Pseudotyrannochthonius tasmanicus

Scientific classification
- Kingdom: Animalia
- Phylum: Arthropoda
- Subphylum: Chelicerata
- Class: Arachnida
- Order: Pseudoscorpiones
- Family: Pseudotyrannochthoniidae
- Genus: Pseudotyrannochthonius
- Species: P. tasmanicus
- Binomial name: Pseudotyrannochthonius tasmanicus Dartnall, 1970

= Pseudotyrannochthonius tasmanicus =

- Genus: Pseudotyrannochthonius
- Species: tasmanicus
- Authority: Dartnall, 1970

Species of pseudoscorpion

Pseudotyrannochthonius tasmanicus is a species of pseudoscorpion in the Pseudotyrannochthoniidae family. It is endemic to Australia. It was described in 1970 by Australian zoologist Alan Dartnall.

==Description==
The body length of the male holotype is 3.0 mm. It is light brown in colour, with the chelicerae and pedipalps darker than the rest of the body. Eyes are absent.

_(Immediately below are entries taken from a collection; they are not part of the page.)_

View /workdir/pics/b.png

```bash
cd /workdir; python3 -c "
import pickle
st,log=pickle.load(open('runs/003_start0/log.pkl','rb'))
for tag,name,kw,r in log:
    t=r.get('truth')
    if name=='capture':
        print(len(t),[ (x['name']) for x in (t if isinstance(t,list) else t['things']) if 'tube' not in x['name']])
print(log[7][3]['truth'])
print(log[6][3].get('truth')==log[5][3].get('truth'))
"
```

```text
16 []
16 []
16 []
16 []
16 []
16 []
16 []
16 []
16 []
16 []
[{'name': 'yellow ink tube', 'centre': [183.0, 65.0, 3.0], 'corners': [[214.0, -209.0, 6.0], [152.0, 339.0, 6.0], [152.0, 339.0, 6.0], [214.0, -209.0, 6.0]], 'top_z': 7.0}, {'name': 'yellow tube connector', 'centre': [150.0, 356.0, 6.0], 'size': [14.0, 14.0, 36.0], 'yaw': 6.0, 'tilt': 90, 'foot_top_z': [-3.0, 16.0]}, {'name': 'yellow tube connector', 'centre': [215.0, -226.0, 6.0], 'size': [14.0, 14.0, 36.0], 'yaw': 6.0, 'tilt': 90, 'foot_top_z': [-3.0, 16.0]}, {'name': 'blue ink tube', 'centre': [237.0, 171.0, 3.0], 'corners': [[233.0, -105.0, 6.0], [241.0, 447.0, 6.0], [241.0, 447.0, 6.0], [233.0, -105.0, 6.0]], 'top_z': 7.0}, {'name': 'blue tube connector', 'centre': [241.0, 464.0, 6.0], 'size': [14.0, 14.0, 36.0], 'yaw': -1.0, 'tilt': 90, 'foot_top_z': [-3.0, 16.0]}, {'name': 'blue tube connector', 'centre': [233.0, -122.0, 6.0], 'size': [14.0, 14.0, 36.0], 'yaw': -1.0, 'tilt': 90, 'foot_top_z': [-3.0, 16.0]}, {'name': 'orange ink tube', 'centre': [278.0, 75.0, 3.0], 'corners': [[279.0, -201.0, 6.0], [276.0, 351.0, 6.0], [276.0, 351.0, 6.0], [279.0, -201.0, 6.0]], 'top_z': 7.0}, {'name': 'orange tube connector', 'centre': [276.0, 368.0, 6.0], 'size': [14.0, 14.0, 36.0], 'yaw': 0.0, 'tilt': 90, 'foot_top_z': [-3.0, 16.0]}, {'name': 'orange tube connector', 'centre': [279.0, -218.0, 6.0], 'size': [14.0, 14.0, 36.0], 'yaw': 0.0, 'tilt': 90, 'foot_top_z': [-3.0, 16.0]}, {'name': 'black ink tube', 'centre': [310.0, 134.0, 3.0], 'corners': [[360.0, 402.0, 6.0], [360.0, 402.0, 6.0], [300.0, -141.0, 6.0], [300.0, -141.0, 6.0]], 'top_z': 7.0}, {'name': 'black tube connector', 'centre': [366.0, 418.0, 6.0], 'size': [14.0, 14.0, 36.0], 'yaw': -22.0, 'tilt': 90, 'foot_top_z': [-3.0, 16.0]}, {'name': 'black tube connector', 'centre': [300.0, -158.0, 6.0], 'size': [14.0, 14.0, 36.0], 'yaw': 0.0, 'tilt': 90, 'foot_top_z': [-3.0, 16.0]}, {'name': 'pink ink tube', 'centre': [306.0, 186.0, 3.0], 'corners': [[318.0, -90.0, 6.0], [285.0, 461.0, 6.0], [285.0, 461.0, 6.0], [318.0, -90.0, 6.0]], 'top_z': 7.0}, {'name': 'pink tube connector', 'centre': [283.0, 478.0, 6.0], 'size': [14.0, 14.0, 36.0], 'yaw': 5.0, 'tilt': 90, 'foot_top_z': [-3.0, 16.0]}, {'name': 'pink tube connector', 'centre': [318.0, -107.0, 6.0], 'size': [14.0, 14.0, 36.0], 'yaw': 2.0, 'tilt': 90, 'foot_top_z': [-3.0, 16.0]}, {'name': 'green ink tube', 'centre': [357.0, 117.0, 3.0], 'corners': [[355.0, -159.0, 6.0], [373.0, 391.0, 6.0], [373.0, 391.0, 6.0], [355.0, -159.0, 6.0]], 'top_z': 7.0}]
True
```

==Distribution and habitat==
The species occurs in southern Tasmania. The type locality is King George V Cave in the Hastings Caves State Reserve, some 100 km south of Hobart, with the holotype found about 100 m inside the cave, in a stream passage amongst organic debris.

==Behaviour==
The pseudoscorpions are cave-dwelling, terrestrial predators.